Antibody Internalization Assay Reagents

ADC Antibody Internalization

Antibody-drug conjugates (ADCs) are a powerful class of biopharmaceuticals designed for targeted drug delivery, particularly in cancer therapy. ADCs consist of monoclonal antibodies (mAbs) linked to potent cytotoxic agents, allowing selective targeting of cancer cells while sparing healthy tissues. For ADCs to be effective, antibody internalization plays a crucial role — enabling the antibody-receptor complex to be internalized into the cell and directing the cytotoxic payload to its intracellular target, typically the lysosome, for drug release and subsequent tumor cell death.

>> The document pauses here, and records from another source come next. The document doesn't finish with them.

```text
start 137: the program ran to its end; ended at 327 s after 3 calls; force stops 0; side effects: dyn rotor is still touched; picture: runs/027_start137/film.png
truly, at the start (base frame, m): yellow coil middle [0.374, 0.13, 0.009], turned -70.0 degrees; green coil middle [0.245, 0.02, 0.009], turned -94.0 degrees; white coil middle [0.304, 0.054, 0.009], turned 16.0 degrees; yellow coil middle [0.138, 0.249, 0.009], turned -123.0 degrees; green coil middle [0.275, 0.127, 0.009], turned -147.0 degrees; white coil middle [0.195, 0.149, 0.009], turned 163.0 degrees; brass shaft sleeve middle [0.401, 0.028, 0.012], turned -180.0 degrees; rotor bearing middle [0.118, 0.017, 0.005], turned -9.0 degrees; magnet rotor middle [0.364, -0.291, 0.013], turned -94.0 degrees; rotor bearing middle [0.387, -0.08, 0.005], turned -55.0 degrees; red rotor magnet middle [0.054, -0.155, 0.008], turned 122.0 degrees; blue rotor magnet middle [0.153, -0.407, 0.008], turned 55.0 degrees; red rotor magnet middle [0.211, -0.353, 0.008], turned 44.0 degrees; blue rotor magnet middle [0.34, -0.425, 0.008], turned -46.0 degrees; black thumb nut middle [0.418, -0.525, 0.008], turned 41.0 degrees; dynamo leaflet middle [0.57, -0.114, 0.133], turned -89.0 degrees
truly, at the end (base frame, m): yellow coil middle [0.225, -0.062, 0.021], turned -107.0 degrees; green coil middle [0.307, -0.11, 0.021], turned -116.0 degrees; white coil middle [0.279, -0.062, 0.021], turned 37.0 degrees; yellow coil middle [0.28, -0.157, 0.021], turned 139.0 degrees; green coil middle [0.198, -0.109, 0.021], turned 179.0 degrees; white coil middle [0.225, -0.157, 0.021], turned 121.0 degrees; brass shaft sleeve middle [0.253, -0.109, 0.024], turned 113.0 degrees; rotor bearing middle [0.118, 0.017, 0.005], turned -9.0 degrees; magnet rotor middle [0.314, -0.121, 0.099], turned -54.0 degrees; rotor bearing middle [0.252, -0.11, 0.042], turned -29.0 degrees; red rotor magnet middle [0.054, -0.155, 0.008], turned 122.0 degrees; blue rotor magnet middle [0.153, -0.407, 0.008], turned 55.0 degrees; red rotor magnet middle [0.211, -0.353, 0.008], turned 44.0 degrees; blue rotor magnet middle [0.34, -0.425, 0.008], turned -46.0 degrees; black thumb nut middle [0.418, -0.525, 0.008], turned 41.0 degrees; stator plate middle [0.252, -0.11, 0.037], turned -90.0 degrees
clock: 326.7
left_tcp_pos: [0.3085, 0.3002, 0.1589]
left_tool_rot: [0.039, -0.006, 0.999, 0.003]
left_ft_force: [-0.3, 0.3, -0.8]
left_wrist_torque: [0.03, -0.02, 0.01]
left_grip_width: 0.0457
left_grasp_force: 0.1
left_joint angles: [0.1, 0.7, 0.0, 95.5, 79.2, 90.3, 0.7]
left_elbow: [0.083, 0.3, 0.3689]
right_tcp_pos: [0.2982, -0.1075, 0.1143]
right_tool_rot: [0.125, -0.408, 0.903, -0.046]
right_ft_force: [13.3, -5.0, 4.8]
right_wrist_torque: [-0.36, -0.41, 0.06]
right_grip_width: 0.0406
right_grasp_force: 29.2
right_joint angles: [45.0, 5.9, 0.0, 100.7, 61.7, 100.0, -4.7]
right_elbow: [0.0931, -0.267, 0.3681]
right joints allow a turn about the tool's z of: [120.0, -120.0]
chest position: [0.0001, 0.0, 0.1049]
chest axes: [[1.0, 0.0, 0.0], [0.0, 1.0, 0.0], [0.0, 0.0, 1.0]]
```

The efficiency of ADC internalization can vary significantly even when antibodies recognize the same target epitope. Therefore, evaluating antibody internalization is a critical step in ADC development, helping identify the most suitable candidates for drug conjugation early in the discovery process.

DIMA’s Reagents

DIMA Biotech offers two types of internalization assay reagents optimized for high sensitivity, stability, cost-effectiveness, and broad IgG subtype compatibility:

pH-Sensitive IgG Labeling Reagents: Uses a pH-sensitive fluorescent dye to monitor antibody internalization in real-time with increased fluorescence in acidic compartments like endosomes.
Payload-Conjugated IgG labeling Reagent: Mimics the ADC mechanism by labeling IgG molecules with commonly used ADC payloads, combining internalization detection with cytotoxicity evaluation.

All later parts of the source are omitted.